Hippeastrum reticulatum, the netted-veined amaryllis, is a flowering perennial herbaceous bulbous plant, in the family Amaryllidaceae, native to South America.

==Description==
===Vegetative characteristics===
Hippeastrum reticulatum is a bulbous, terrestrial herb with 3.2–4.8 cm wide bulbs bearing lanceolate to oblanceolate, pseudopetiolate, up to 45 cm long, and 3.8–5.0 cm wide leaves.
===Generative characteristics===
The 6–8-flowered, scapose inflorescence with a 40.0–45.0 cm long, and 0.7–0.9 cm wide scape bears pedicellate, pink to white flowers. Each locule has up to 12 ovules. The capsule fruit with a bright red interior bears globose seeds.
===Cytology===
The chromosome count is 2n = 22.

==Taxonomy==
Hippeastrum reticulatum was one of the earliest Hippeastrums to be discovered and was introduced to Europe in 1777 by Edward Whitaker Gray from Brazil, as documented by William Aiton in his Hortus Kewensis (1789). It was described by Charles Louis L'Héritier de Brutelle in 1788 as one of a number of species of Amaryllis, Amaryllis reticulata, it was later recognised by Herbert in 1824 as a member of the separate South American genus Hippeastrum rather than Amaryllis which is confined to South Africa, and thus as Hippeastrum reticulatum (L'Hér.) Herb., Bot. Mag. 51: t. 2475 (1824).

===Subdivision===
Some sources follow Herbert (1837) in stating that there are two varieties, reticulatum and striatifolium. A third variety, strictum Herb., is sometimes also included. This division into varieties is not accepted by the World Checklist.

===Etymology===
The specific epithet reticulatum is Latin for "netted", referring to the venation of the petals.

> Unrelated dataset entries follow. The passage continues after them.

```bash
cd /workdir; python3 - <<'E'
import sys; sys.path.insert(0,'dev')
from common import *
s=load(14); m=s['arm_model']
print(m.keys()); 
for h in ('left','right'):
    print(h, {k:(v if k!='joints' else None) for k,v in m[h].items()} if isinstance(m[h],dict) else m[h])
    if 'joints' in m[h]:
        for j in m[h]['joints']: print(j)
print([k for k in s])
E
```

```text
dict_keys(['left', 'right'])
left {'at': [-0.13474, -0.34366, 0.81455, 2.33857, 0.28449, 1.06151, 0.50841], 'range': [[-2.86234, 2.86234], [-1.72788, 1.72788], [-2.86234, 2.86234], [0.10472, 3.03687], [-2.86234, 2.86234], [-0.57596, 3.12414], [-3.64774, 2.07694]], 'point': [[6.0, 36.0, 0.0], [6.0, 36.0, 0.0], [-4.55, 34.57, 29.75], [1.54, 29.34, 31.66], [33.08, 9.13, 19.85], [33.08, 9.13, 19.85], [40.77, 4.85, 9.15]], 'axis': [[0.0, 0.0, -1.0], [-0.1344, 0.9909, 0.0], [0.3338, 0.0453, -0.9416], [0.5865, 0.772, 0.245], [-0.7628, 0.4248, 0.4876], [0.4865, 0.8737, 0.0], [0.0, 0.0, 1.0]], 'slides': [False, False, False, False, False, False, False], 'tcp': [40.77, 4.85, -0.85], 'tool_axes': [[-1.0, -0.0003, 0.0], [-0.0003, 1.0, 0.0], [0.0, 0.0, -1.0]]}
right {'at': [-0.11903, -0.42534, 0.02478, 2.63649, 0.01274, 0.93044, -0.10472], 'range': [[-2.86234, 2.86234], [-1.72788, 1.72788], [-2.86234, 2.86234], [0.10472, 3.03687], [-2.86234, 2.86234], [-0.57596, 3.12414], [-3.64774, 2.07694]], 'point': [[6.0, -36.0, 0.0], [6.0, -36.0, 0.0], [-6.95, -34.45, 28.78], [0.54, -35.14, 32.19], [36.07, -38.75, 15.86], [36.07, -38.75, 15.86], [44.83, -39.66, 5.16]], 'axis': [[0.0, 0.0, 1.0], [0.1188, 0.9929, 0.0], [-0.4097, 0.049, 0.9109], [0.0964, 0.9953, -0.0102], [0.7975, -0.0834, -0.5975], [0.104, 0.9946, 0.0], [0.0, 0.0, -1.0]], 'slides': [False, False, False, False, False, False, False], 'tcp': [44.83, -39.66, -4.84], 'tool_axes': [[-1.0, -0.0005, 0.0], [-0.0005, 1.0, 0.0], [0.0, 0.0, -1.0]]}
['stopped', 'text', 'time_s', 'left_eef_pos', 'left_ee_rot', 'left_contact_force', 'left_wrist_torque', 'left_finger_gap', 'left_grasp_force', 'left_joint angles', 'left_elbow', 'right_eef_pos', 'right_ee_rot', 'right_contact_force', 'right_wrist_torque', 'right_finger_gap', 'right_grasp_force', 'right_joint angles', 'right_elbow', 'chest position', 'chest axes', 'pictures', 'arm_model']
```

==Distribution and habitat==
From Argentina to Brazil, growing in wet sandy soil. In Brazil they are found under Mussununga forest whose smaller canopy allows more light to reach the forest floor.

==Ecology==
Hippeastrum reticulatum blooms in late summer to autumn, with an active growing season of autumn to early winter, and requires a semi-dormant period of 4–6 weeks during late winter and early spring. The species is unusual amongst Hippeastrum, in being self-fertile.

==Conservation==
It is vulnerable to local extinction.

==Bibliography==

===Historical===
- Aiton, W. (1789). "Hortus Kewensis 3 vols."
- Herbert, W. (1819). "Amaryllis reticulata. β. striatifolia Griffin's netted-veined Amaryllis. Coburgia. Herbert."
- Herbert, W. (1824). "Amaryllis subbarbatum. Slightly-bearded Knights-star-lily"
- Herbert, William (1837). "Amaryllidaceae: Preceded by an Attempt to Arrange the Monocotyledonous Orders, and Followed by a Treatise on Cross-bred Vegetables, and Supplement"
- L'Héritier de Brutelle, Charles Louis (1788). "Sertum Anglicum, seu, Plantae rariores quae in hortis juxta Londinum: imprimis in horto regio Kewensi excoluntur, ab anno 1786 ad annum 1787 observatae"

===Databases===
- GBIF: Hippeastrum reticulatum
- "Hippeastrum reticulatum Herb." (2016)
- The Plant List (2013). "Hippeastrum reticulatum (L'Hér.) Herb."
- "World Checklist of Selected Plant Families"

===Flora===
- Zuloaga, Fernando O. (2008). "Catálogo de las plantas vasculares del Cono Sur: (Argentina, Sur de Brasil, Chile, Paraguay y Uruguay)"
- Maia, Leonor Costa (2016). "Lista de Espécies da Flora do Brasil"
- "Brazilian Flora 2020" (2016)
- "INCT – Herbário Virtual da Flora e dos Fungos" (2016)

===Other===
- Griffith, Chuck (2005). "reticulatus"
- "Pacific Bulb Society Wiki" (2015)
- Tsang, Dennis. "Hippeastrum reticulatum var. striatifolium"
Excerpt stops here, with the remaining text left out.